Daarnaast komt bijna 20% van alle Japanse importen uit genoemde landen. Voor de Verenigde Staten liggen de export- en importaandelen
iets lager (rond 12%) zodat ook het negatieve groei-effect voor de Verenigde Staten iets kleiner is (-0,3%). Overigens zijn de bijdragen
van import en export aan het bbp voor Japan en de Verenigde Staten nagenoeg gelijk, ongeveer 10%. Voor de EU zijn de groei-effecten
het geringst (-0,1%). De oorzaak hiervan moet enerzijds gezocht worden in de beperkte bijdrage die de handels- stromen leveren aan het
Europese bbp (ca. 11%). Anderzijds heeft slechts 4% van alle EU-handel betrekking op de betreffende regio. Ten opzichte van de EU zijn
de groei- effecten voor Nederland hoog (-0,3%) doordat Nederland, naar Europese maatstaven, veel exporteert naar en importeert vanuit
Zuidoost-Azië.
…blijven te overzien
In tabel 4 is het totale effect van een beurscorrectie in de geïndustrialiseerde landen (van circa -10%) en de onrust in het Verre Oosten
weergegeven. De Amerikaanse groei zal op grond van deze verstoringen in 1999 ongeveer 0,5% lager uit komen dan anders het geval zou
zijn geweest. Voor de EU, Japan en Nederland bedragen de afgeronde totale groeieffecten voor 1999 respectievelijk -0,2%, -0,6% en 0,4%.

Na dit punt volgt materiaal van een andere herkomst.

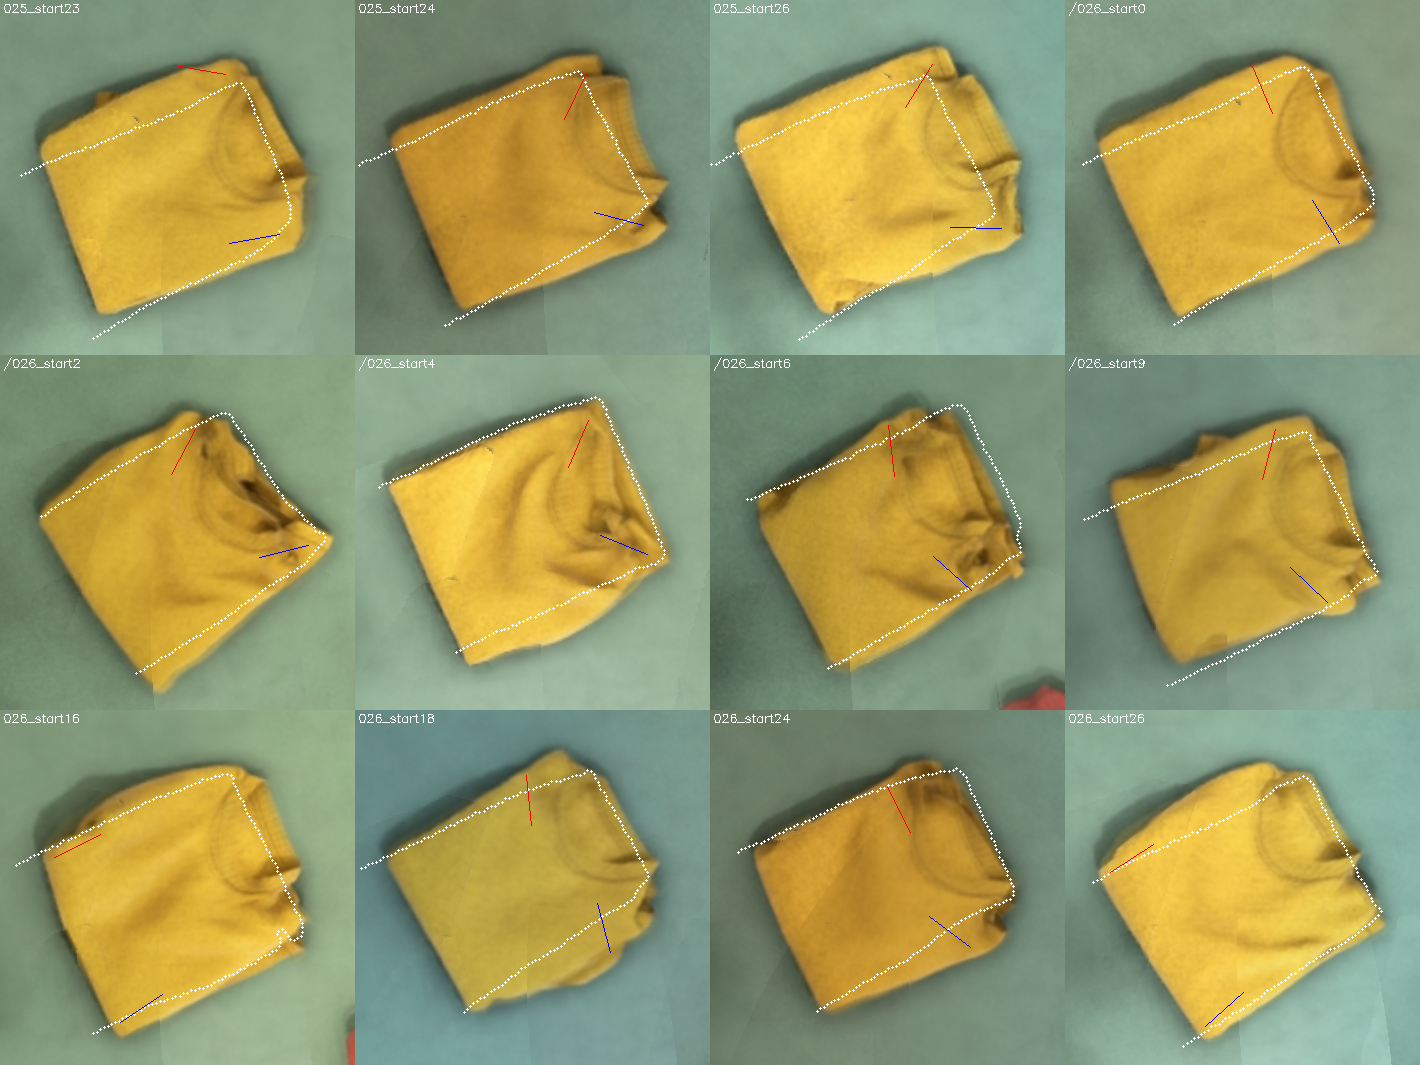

Tabel 4. Totale potentiële effect van turbulentie op financiële markten in Oost en West
VS
bbp
EU
-0,5
-0,2
Japan
-0,6
Ned.
-0,4
De effecten op de economieën van de geïndustrialiseerde landen van de recente beursontwikkelingen in die landen en van de financiële
turbulentie in het Verre Oosten zijn beperkt. Voor de Verenigde Staten en Japan lijken ze echter net groot genoeg om in de marge enige
invloed te kunnen hebben op het monetaire beleid. Wellicht betekent dit voor de VS dat een renteverhoging die anders doorgevoerd zou
zijn, nu achterwege kan blijven. Voor Japan, tenslotte, is het echter de vraag of het zin heeft om de officiële rente, die nu slechts 0,5%
bedraagt, nog verder omlaag te brengen. Wel zijn de zorgen omtrent de Japanse economie door de recente gebeurtenissen alleen maar
toegenomen.
Aangezien de aandelenkoersen in de geïndustrialiseerde wereld (excl. Japan) zich na de correctie van eind oktober alweer bijna volledig
hersteld hebben, zullen de effecten van de koerscorrectie aanzienlijk geringer zijn, dan door ons in tabel 2 is gesimuleerd. In deze tabel
gingen we immers uit van een daling van 20% gedurende een langere periode. De belangrijkste negatieve groei-effecten voor de
geïndustrialiseerde wereld zullen dus ontstaan door de depreciatie van de Zuidoost-Aziatische munten.